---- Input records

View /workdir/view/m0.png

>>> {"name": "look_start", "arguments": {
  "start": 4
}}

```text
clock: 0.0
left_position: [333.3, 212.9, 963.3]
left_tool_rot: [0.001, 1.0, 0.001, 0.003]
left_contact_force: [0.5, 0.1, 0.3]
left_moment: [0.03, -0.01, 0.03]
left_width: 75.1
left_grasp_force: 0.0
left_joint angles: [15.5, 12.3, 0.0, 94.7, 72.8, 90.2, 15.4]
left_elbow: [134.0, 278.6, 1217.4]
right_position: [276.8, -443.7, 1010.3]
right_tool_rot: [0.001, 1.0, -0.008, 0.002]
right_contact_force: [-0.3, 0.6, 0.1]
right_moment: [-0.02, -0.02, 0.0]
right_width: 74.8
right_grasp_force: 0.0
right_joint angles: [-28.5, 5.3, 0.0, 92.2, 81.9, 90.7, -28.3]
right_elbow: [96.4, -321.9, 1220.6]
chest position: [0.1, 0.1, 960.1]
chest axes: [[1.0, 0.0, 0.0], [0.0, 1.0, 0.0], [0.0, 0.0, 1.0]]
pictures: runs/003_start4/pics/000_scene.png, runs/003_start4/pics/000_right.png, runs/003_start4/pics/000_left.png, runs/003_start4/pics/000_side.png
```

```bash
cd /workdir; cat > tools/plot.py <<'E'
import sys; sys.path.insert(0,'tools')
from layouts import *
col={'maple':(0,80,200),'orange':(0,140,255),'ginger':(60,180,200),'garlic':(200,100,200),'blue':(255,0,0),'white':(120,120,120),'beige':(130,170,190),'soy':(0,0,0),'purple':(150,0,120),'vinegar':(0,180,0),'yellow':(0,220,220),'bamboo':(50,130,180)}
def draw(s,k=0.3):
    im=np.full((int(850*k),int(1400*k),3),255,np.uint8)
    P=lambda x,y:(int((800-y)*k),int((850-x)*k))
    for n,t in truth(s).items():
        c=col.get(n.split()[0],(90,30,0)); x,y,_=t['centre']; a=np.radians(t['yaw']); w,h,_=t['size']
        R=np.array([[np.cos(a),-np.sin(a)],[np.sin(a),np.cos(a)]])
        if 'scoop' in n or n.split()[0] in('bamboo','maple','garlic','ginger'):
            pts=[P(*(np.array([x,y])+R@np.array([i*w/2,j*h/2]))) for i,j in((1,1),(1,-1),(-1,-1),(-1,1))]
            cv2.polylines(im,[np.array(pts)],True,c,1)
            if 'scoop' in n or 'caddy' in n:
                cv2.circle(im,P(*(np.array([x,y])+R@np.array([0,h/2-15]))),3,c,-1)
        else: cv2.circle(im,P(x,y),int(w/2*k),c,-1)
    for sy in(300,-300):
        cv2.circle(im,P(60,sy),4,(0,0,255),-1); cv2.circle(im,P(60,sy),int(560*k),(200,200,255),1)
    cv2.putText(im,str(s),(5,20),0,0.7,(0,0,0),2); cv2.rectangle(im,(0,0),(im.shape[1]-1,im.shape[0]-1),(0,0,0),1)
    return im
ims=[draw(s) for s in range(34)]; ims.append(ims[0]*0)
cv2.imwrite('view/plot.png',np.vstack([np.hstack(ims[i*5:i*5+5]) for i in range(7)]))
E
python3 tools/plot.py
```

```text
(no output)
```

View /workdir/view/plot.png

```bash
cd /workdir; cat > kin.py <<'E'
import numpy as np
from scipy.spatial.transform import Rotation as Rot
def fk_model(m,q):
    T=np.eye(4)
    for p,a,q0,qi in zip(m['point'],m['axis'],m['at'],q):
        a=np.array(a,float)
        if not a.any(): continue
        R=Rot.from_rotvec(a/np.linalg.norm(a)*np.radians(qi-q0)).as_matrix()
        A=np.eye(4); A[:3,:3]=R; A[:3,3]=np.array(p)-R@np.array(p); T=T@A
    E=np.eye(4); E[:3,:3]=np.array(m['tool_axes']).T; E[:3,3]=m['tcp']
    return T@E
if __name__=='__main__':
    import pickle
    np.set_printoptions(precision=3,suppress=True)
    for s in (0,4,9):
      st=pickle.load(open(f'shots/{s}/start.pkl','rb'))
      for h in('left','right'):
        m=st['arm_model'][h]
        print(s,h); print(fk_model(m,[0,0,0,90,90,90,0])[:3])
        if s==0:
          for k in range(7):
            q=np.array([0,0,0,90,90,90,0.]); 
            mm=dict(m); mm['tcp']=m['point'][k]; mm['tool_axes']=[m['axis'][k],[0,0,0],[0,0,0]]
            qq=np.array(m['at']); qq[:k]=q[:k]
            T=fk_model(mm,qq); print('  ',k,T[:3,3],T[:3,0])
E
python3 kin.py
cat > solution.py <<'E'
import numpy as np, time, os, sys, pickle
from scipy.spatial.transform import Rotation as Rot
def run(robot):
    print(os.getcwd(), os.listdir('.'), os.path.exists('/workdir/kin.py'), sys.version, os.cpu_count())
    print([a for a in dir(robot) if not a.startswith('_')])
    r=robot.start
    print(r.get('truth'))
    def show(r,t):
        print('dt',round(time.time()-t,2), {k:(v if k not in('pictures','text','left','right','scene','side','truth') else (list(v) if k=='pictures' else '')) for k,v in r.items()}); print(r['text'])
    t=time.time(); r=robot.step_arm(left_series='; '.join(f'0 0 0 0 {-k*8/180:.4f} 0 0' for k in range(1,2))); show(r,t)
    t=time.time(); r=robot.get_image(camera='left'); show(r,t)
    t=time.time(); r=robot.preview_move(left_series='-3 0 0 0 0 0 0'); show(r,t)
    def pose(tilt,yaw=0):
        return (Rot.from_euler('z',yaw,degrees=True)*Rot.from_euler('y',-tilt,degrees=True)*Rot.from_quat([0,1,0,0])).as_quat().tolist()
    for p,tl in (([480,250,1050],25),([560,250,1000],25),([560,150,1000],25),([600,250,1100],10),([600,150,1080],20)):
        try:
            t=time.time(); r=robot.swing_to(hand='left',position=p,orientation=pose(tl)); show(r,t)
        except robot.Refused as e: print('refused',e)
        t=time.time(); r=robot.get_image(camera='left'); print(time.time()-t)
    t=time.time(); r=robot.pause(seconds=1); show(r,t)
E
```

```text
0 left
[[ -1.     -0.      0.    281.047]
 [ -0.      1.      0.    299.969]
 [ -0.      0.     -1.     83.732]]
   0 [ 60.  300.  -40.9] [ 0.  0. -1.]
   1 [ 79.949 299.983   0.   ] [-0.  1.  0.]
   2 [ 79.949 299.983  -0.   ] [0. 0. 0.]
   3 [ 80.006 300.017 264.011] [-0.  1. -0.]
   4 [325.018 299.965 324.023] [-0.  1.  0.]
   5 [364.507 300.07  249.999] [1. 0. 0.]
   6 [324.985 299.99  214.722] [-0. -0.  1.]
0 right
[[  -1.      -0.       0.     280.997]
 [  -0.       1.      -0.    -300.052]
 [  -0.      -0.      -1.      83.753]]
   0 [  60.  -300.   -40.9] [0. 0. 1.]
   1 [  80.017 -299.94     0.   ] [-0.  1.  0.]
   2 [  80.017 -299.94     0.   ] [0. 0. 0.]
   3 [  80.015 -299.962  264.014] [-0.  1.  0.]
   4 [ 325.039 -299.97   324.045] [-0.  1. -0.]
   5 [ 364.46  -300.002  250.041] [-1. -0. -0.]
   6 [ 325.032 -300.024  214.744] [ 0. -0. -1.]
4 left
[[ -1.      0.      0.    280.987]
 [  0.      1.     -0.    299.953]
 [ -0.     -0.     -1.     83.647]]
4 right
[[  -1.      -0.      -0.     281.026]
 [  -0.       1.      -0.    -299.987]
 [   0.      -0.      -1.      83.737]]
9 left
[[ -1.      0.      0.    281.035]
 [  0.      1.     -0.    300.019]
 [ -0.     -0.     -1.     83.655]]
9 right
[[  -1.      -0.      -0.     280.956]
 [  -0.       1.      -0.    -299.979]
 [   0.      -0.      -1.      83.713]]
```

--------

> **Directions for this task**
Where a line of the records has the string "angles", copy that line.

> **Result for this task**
left_joint angles: [15.5, 12.3, 0.0, 94.7, 72.8, 90.2, 15.4]
right_joint angles: [-28.5, 5.3, 0.0, 92.2, 81.9, 90.7, -28.3]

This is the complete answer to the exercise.